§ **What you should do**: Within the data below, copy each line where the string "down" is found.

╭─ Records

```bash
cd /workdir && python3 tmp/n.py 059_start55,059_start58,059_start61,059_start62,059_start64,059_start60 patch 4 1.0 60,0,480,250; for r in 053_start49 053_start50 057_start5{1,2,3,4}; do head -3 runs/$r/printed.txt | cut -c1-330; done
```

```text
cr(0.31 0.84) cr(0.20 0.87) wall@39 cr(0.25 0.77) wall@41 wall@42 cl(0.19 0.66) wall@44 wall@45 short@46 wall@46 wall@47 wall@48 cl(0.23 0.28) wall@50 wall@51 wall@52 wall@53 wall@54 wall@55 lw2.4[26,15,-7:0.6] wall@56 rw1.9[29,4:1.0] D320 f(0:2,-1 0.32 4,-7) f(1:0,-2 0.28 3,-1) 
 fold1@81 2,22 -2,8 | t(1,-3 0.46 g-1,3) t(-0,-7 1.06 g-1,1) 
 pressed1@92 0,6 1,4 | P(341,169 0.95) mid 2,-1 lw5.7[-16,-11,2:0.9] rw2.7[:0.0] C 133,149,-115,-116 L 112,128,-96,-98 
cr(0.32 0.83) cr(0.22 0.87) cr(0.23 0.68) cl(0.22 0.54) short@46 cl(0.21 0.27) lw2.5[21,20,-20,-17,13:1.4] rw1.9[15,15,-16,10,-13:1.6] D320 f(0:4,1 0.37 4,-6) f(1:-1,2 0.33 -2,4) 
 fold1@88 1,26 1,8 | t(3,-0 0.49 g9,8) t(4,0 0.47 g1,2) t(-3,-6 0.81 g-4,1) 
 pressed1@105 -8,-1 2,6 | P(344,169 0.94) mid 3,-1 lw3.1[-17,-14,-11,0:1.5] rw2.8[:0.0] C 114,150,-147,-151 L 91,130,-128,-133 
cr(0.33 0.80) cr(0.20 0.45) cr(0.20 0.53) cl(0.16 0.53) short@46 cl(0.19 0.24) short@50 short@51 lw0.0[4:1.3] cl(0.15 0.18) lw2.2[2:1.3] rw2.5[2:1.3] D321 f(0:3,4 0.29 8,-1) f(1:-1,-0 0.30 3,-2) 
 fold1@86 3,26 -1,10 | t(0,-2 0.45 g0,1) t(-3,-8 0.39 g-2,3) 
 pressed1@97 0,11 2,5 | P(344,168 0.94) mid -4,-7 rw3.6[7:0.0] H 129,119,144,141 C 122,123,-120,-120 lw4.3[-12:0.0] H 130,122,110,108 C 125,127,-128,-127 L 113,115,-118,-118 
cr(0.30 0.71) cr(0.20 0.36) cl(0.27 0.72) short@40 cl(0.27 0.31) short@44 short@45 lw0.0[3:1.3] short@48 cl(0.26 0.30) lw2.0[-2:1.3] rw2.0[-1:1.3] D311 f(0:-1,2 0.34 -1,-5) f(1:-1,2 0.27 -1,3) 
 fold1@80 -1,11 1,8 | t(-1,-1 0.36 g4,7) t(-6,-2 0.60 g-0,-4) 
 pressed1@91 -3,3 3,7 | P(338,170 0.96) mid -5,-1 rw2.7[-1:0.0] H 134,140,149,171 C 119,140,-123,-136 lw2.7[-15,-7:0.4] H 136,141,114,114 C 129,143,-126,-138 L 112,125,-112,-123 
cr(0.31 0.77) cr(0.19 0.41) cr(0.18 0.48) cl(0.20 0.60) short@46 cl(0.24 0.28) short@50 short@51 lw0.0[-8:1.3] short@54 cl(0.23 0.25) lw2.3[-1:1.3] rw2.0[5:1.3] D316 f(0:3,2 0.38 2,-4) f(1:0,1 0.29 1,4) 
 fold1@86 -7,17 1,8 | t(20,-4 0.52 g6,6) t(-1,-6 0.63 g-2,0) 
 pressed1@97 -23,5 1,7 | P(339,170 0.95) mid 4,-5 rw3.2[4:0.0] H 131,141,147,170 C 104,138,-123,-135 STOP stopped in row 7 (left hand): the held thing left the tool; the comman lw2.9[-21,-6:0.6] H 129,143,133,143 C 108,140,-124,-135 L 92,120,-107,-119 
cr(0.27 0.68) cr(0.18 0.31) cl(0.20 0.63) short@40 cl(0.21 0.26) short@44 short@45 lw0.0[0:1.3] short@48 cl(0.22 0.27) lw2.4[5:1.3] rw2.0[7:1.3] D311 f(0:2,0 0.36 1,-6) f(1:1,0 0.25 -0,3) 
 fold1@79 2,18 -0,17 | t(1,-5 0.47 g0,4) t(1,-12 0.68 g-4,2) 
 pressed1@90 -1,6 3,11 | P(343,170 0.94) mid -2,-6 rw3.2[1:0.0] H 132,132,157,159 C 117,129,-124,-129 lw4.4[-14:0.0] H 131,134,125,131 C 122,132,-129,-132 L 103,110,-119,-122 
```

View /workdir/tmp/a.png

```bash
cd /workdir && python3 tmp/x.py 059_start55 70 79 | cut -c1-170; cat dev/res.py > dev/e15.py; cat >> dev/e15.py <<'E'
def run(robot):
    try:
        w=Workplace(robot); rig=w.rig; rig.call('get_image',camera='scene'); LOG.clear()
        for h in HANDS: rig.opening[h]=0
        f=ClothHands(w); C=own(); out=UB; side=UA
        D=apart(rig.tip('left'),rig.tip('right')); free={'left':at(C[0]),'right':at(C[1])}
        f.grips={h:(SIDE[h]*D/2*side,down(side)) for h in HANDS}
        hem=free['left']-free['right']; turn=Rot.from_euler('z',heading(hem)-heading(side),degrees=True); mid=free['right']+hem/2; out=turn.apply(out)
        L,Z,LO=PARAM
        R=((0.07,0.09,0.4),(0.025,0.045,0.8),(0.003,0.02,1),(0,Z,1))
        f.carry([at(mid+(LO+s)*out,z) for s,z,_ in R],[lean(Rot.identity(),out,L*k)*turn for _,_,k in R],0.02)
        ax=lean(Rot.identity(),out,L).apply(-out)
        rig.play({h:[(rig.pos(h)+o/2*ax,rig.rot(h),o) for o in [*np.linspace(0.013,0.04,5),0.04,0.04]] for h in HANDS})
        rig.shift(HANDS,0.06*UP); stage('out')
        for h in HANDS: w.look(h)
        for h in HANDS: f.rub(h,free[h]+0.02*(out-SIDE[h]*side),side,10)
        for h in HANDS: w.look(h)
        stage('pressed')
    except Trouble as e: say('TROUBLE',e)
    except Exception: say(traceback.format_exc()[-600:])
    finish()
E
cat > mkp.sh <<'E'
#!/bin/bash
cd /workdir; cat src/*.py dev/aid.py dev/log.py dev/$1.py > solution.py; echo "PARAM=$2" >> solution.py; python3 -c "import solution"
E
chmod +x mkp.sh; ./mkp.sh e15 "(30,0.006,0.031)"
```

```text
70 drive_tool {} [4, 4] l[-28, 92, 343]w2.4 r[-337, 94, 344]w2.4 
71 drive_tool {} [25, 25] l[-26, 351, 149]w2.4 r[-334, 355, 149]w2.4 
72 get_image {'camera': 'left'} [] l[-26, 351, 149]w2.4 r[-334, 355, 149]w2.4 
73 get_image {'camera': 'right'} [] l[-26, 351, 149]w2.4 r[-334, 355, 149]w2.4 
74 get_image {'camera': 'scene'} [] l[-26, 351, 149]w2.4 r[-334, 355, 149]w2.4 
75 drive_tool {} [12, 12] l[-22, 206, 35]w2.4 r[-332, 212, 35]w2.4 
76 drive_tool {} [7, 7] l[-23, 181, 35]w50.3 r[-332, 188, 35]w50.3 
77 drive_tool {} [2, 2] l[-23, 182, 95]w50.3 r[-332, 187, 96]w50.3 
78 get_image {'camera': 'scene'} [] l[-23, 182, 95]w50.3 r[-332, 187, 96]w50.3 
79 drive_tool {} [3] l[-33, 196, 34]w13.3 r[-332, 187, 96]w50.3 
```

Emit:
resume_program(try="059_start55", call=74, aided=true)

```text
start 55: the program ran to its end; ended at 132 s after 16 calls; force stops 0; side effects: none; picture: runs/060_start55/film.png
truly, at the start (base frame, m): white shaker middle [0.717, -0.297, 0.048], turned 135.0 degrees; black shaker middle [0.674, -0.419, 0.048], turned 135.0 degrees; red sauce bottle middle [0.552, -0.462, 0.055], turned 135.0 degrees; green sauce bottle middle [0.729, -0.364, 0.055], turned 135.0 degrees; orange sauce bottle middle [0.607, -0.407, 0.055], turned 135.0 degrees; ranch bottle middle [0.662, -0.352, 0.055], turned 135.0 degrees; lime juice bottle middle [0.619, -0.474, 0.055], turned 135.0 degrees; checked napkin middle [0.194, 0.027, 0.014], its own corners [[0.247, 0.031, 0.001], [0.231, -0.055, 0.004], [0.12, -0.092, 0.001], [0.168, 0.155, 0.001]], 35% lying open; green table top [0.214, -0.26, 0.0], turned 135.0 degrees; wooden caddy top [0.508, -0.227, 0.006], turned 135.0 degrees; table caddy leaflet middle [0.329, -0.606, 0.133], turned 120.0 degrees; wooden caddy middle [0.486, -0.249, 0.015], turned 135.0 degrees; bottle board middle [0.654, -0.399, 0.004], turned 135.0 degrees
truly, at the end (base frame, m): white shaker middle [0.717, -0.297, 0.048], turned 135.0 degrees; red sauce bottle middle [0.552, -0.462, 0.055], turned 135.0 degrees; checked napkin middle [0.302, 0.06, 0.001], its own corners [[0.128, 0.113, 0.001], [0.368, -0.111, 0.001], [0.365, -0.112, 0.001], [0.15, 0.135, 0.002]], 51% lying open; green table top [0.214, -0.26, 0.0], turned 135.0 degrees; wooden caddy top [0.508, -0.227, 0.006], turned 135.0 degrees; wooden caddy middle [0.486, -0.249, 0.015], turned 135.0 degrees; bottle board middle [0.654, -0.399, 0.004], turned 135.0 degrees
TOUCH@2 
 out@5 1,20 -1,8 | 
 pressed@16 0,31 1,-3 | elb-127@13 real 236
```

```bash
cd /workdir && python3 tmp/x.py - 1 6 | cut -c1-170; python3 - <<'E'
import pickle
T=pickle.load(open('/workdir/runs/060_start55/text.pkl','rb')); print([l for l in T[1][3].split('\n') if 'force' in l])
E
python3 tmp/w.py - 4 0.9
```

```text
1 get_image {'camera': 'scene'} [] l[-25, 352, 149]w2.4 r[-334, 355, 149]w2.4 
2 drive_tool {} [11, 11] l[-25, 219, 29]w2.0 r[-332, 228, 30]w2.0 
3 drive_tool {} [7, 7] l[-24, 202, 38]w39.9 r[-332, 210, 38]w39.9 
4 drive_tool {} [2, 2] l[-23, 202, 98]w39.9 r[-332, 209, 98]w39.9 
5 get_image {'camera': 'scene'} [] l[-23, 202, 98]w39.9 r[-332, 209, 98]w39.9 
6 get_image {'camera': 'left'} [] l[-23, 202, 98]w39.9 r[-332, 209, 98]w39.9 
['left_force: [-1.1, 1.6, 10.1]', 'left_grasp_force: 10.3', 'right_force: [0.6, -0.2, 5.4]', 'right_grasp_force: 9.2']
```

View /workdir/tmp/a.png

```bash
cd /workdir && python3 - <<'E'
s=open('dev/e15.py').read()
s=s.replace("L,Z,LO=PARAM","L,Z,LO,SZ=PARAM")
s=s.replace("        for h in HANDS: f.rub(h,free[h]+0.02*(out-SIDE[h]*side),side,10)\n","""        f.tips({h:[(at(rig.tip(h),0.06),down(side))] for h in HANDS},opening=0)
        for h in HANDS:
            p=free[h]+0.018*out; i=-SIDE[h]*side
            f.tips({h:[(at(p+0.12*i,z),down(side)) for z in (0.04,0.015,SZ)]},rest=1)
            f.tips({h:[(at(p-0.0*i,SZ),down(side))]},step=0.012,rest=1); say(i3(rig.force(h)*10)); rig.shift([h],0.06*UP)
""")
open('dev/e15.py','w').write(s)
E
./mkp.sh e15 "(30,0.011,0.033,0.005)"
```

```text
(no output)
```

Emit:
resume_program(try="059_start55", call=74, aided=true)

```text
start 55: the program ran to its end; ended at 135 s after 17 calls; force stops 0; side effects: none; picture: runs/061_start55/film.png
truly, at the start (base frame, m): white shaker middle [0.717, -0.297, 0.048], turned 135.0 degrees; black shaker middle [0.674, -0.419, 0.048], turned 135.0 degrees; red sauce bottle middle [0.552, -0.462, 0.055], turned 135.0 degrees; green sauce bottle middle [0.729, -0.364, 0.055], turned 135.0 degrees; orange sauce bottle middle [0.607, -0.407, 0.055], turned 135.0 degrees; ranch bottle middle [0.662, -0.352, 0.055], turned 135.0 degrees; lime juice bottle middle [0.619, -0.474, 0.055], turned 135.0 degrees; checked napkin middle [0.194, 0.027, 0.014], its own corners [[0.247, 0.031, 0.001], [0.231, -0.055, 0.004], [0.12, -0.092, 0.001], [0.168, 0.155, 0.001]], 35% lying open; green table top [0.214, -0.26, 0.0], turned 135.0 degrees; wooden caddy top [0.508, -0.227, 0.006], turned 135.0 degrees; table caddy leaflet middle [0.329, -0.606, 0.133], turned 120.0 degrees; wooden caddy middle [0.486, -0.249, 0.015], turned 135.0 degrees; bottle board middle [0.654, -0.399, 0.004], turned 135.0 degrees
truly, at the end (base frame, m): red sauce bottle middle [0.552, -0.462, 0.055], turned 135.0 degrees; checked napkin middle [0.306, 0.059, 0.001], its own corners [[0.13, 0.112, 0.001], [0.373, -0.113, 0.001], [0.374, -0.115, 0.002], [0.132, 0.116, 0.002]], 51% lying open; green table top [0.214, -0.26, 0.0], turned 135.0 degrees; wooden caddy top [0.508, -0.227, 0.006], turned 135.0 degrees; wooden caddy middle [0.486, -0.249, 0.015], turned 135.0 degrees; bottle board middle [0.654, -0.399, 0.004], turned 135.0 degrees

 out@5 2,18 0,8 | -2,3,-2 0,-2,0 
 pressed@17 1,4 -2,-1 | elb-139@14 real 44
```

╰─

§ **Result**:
        f.grips={h:(SIDE[h]*D/2*side,down(side)) for h in HANDS}
s=s.replace("        for h in HANDS: f.rub(h,free[h]+0.02*(out-SIDE[h]*side),side,10)\n","""        f.tips({h:[(at(rig.tip(h),0.06),down(side))] for h in HANDS},opening=0)
            f.tips({h:[(at(p+0.12*i,z),down(side)) for z in (0.04,0.015,SZ)]},rest=1)
            f.tips({h:[(at(p-0.0*i,SZ),down(side))]},step=0.012,rest=1); say(i3(rig.force(h)*10)); rig.shift([h],0.06*UP)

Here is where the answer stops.